We were all set to refuse diagnostic procedures. My mother either had colon cancer or severe diverticulitis, either of which had broken through the colon wall. She was in horrible pain. We met with palliative care and hospice and were steeped in the philosophy and approach of not pursuing aggressive treatment.
However, I found a colon surgeon who was interested in palliative care. She did a sigmoidoscopy but had me stand at my mother’s head and watch her face for pain. When pain registered, she stopped. This amazing surgeon got enough info to decide it was diverticulitis, not cancer… The procedure was safe, even on Coumadin, when done this carefully and my mother didn’t suffer.
Ten days later, after a course of Flagyl and an antibiotic, pain was gone. Easy as that. All the grandchildren had flown home for the holiday to see her, but she was not dying, not at all.
It has taken a few months for my mother to get out of bed more, walk better, and take more interest in things (despite dementia).
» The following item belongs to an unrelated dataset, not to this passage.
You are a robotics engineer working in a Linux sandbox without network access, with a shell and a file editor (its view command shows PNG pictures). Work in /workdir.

She lost 17 pounds. But she is even doing puzzles again.
This has made me cautious about applying the hospice philosophy. We’ll know when it is the right time for it. If it had been colon cancer, that would have been a different story.
More recently she fell and had a huge hematoma on her brown (and whole face turned purple due to blood thinners). The hematoma stuck out at least two inches and the skin was taut and shiny. It hurt a lot. I had to almost argue with hospice about getting this reduced (and primary MD said it couldn’t be done on Coumadin). I figured if it was dangerous a surgeon would say no. Well, found a 5 star surgeon who made a small slit, squeezed the congealed blood out and asked me to pack and dress it for a couple of weeks. Back to normal. The skin could have died and ulcerated if we had not done this.
I did win the discussion with hospice that this was related to comfort and dignity (and relieved the suffering of seeing the hematoma anew each time she looked in the mirror, reliving horror, due to dementia). So it was covered (Hospice even said I might lose her coverage and have to pay.)
I don’t want to have to make these decisions without support and will keep trying until I find the hospice or pre-hospice that works with me instead of against me.
I anticipate more decisions and am afraid of making the decision not to treat prematurely. At what point does dementia justify not treating pneumonia? I really don’t know yet. We want to avoid artificial ventilation but a hospital stay could lead to that. Best scenario would be to try to treat, then bring her home to AL and avoid ventilator. But sometimes you don’t have that chance.
These are all tough situations and in our family, though I am first proxy, I also try to get consensus with two brothers which further complicates things.